Friday, 27 July 2018

Thomas Hardy's Wessex: Lulworth Cove


Finally, on my third trip to Thomas Hardy's Wessex, I got to see Lulworth Cove. 

After setting our tents up on a campsite at Wool, we managed to catch the last bus (at teatime) to Lulworth Cove.  We were obviously not disappointed by what we found there:


Lulworth Cove was important to visit for me, because of its Thomas Hardy significance:  being the place where Sergeant Troy disappears and is feared to have drowned in 'Far from the Madding Crowd'; and where Cytherea and Owen Graye visit on a paddle steamer trip from Budmouth (Weymouth) in 'Desperate Remedies'.

In 'The Hardy Way', Margaret Marande (2015: 36) reveals that Hardy and his sister Mary visited Lulworth Cove on a paddle steamer from Weymouth in 1868 and that such excursions continued until 1955.

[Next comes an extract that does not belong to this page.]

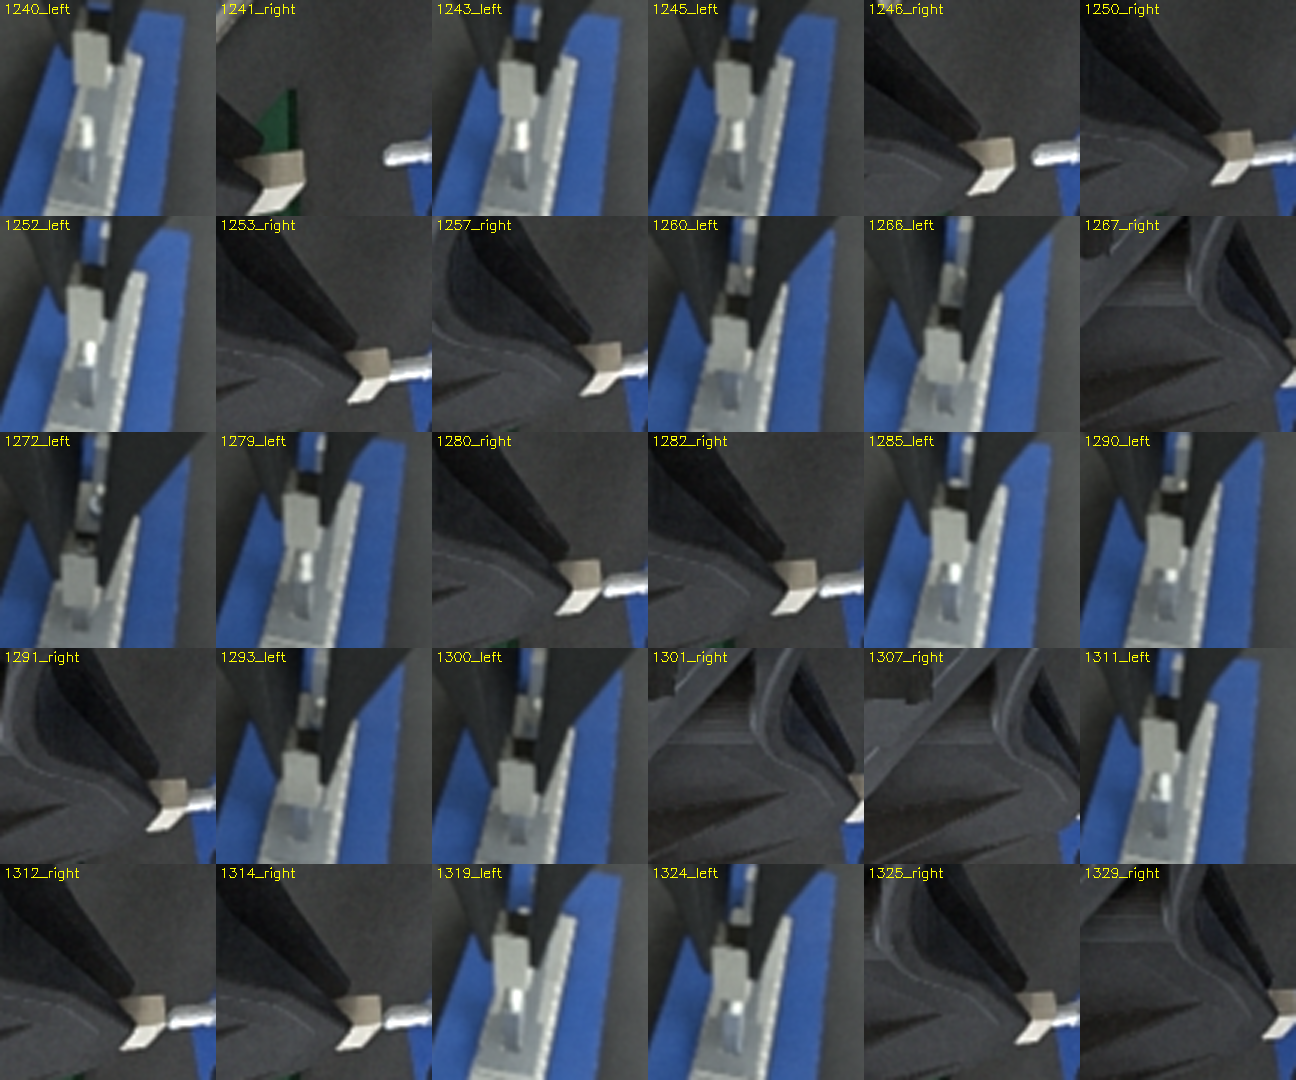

It's a real pity that the Weymouth-Lulworth Cove paddle steamer excursions stopped, but I can almost imagine them in the shot below:


We got our best views of Lulworth Cove during the long, steep ascent towards Durdle Door:


Margaret Marande (2015: 36) also reveals that Lulworth Cove is the setting for one of Hardy's best short stories, 'The Distracted Preacher' in 'Wessex Tales', as it is a "landing point for contraband where Lizzy Newberry and the reluctant young Methodist minister, Stockdale help the smugglers land tubs of brandy".